Я хотел сказать, что не передумаю, но почему-то не сказал. Вместо этого подошел к окну и по привычке посмотрел на Алисин балкон. Но Алисы не было на балконе. Она была на улице. Так близко от меня, рукой подать. Рядом с ней стоял усатый, немного грузный мужчина неопределенного возраста, наверное отец. Он потрепал ее по щеке, и она улыбнулась. Даже издалека я видел, какая у нее красивая улыбка. А потом они пошли вдоль дома. Точнее, пошел мужчина, потому что Алиса была в инвалидной коляске и довольно ловко ею управляла. Длинные Алисины волосы блестели на солнце. И колеса коляски блестели на солнце. Все у меня перед глазами заблестело и поплыло.

– …Надеюсь, тебя не затруднит, – сказала мама. – Ты меня слышишь?

Я не слышал. Так стучало сердце, что я не слышал. Я стоял и смотрел на угол дома, за которым исчезла Алиса.
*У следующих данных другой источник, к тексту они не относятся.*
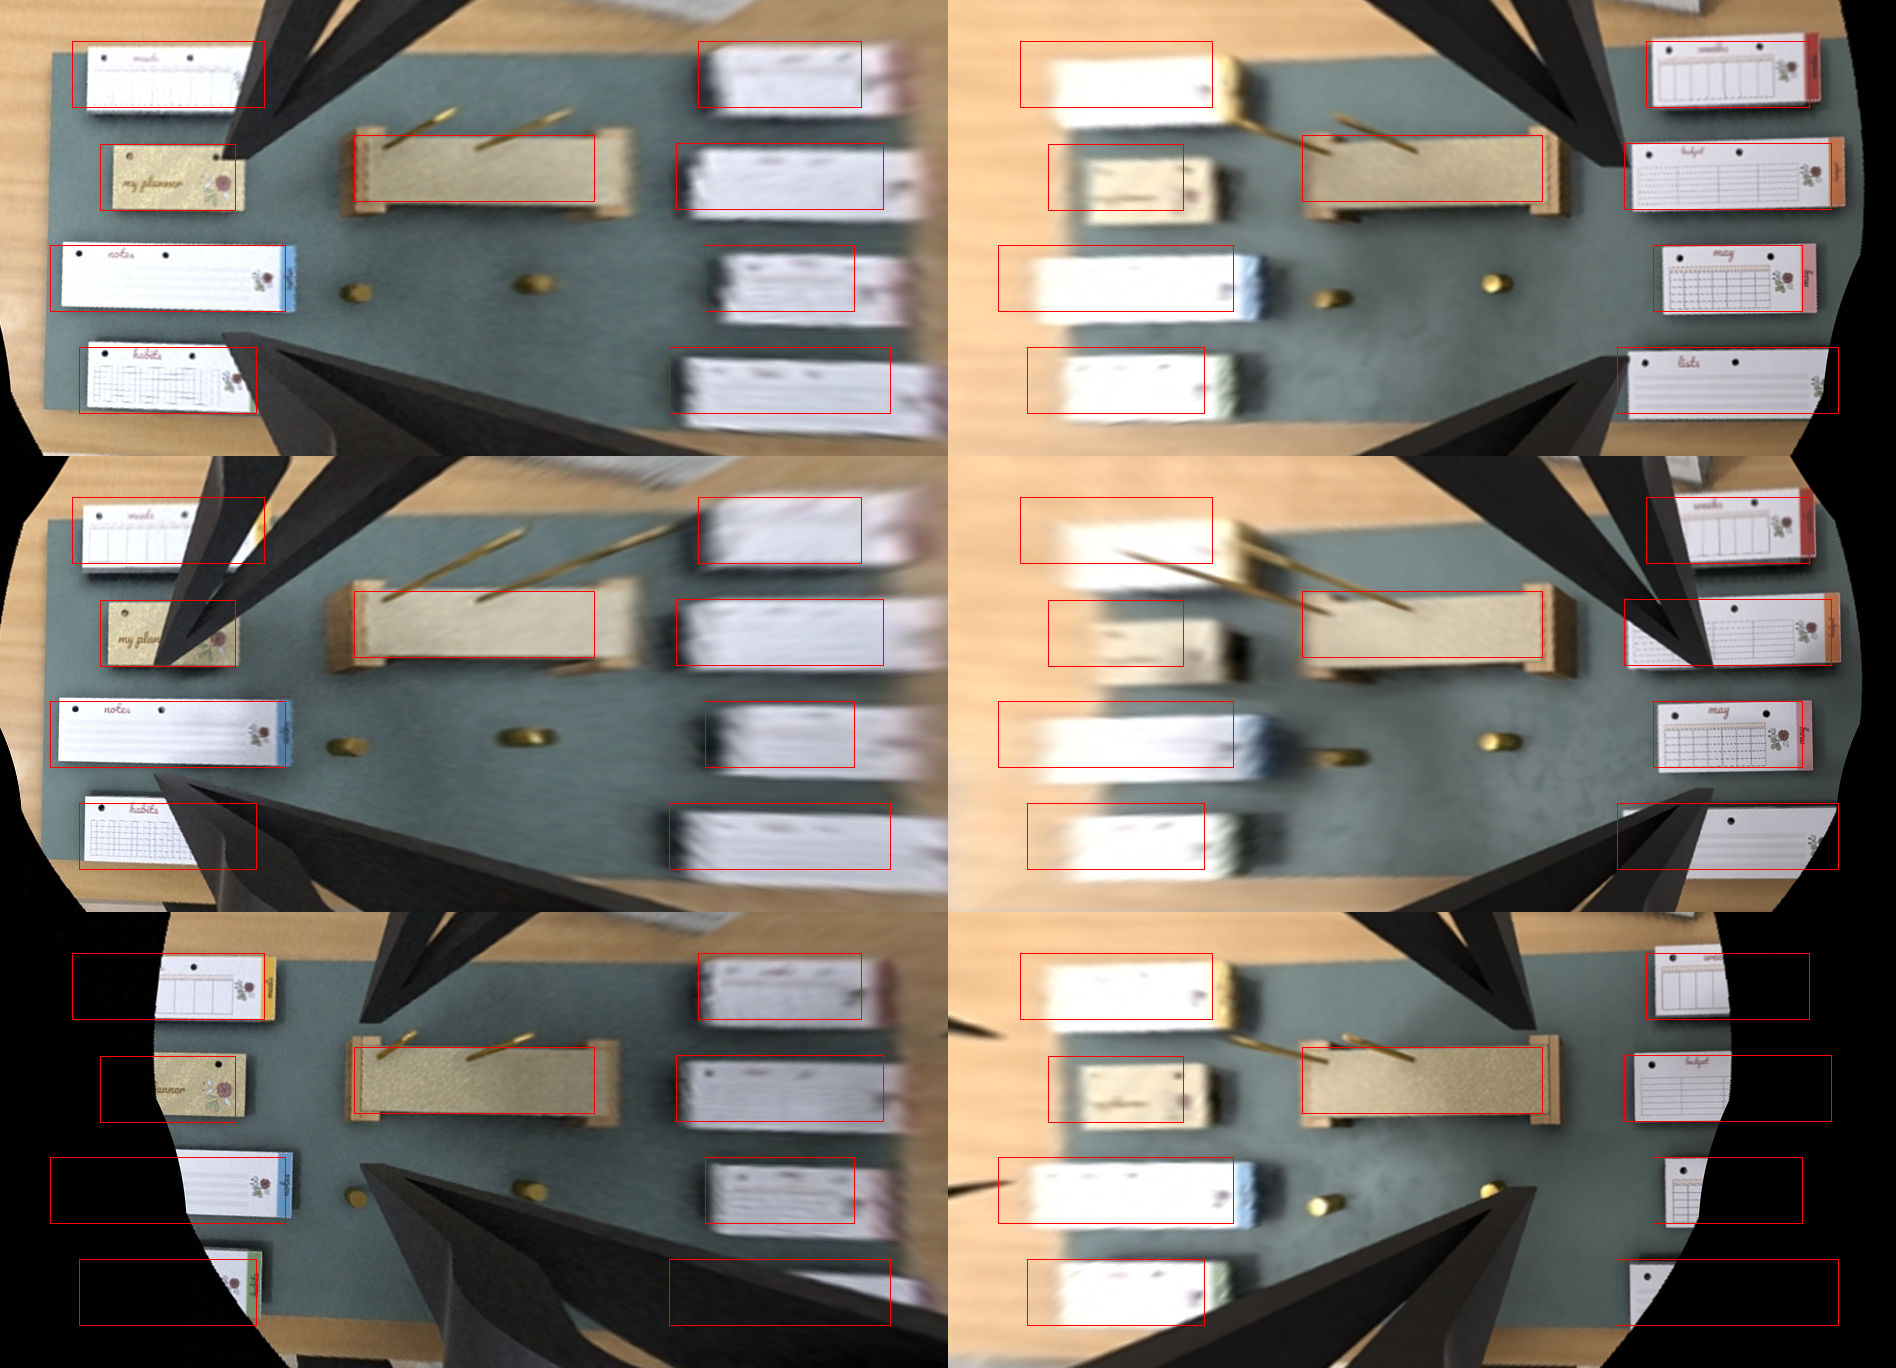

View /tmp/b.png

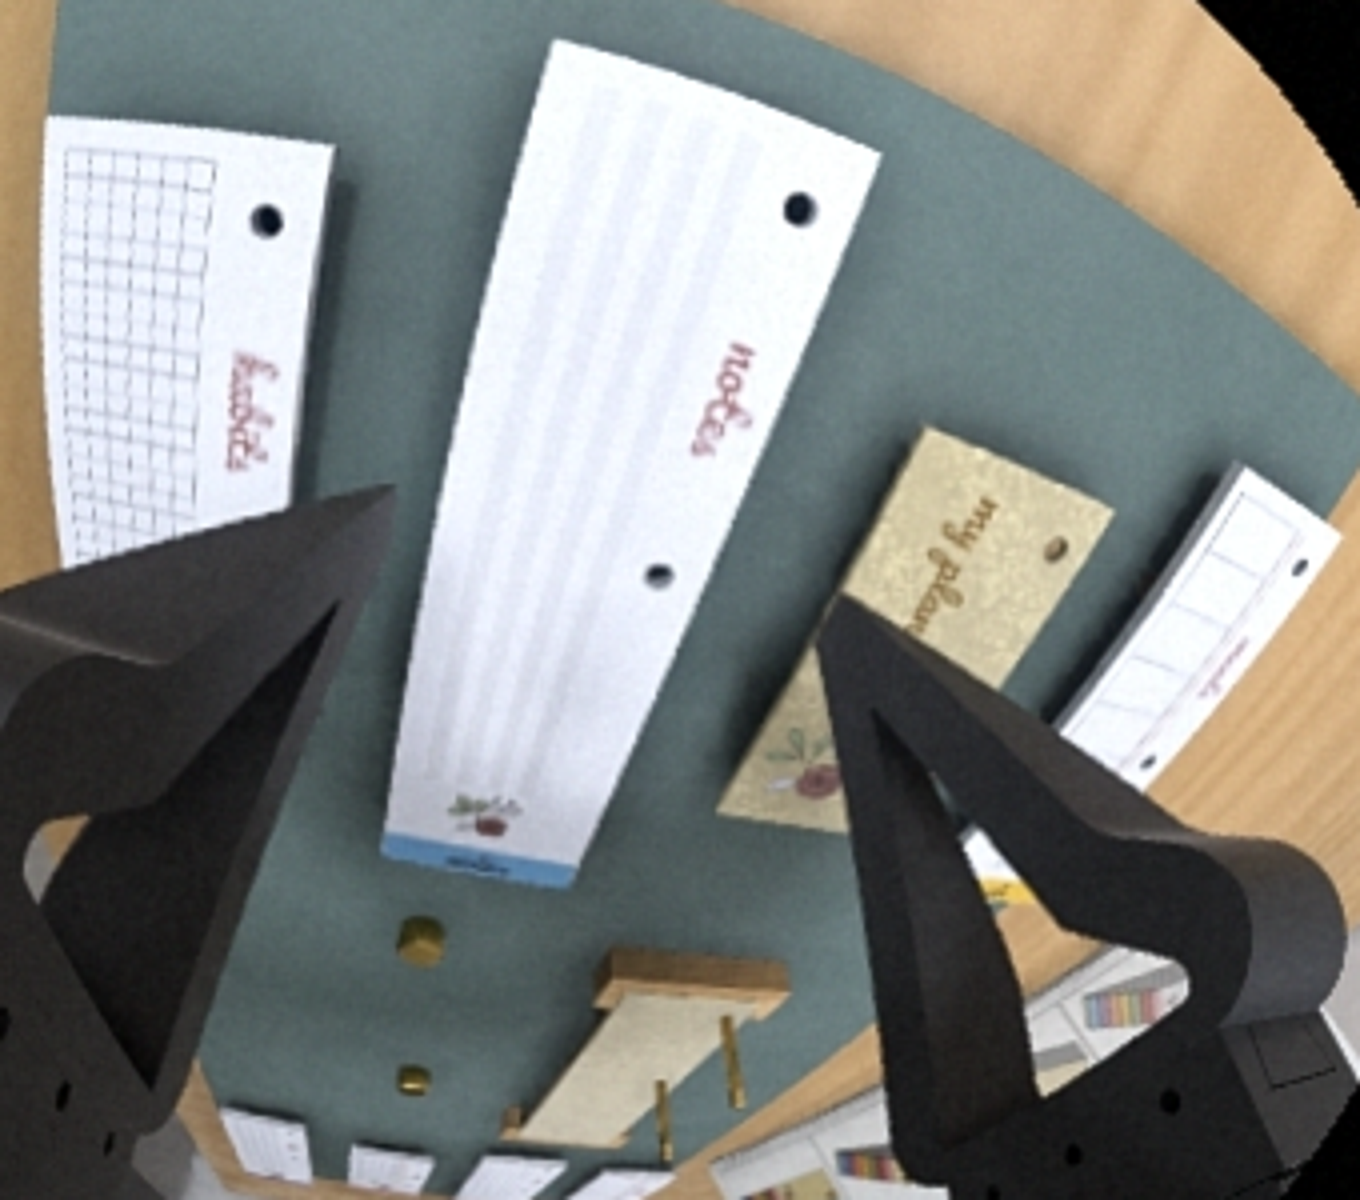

– Картошку на обед, я просила тебя почистить картошку. Сейчас поешь сырников, а потом я приготовлю пюре, – повторила мама.

Только по воскресеньям на рынке продавали мамин любимый домашний сыр и творог, она быстро попрощалась и ушла. Как ни в чем не бывало. Как будто не было в мире ни этого ее невропатолога, ни Алисы, ни моих вопросов. Для нее, ясное дело, не было.

Я стоял как пень и долго пялился в окно. Потом пошел включил комп и удалил последнее письмо, отправленное Алисе. «Для чего вообще рождаться инвалидам…» Она могла его сто раз успеть прочитать. Кринжовее ситуации придумать невозможно.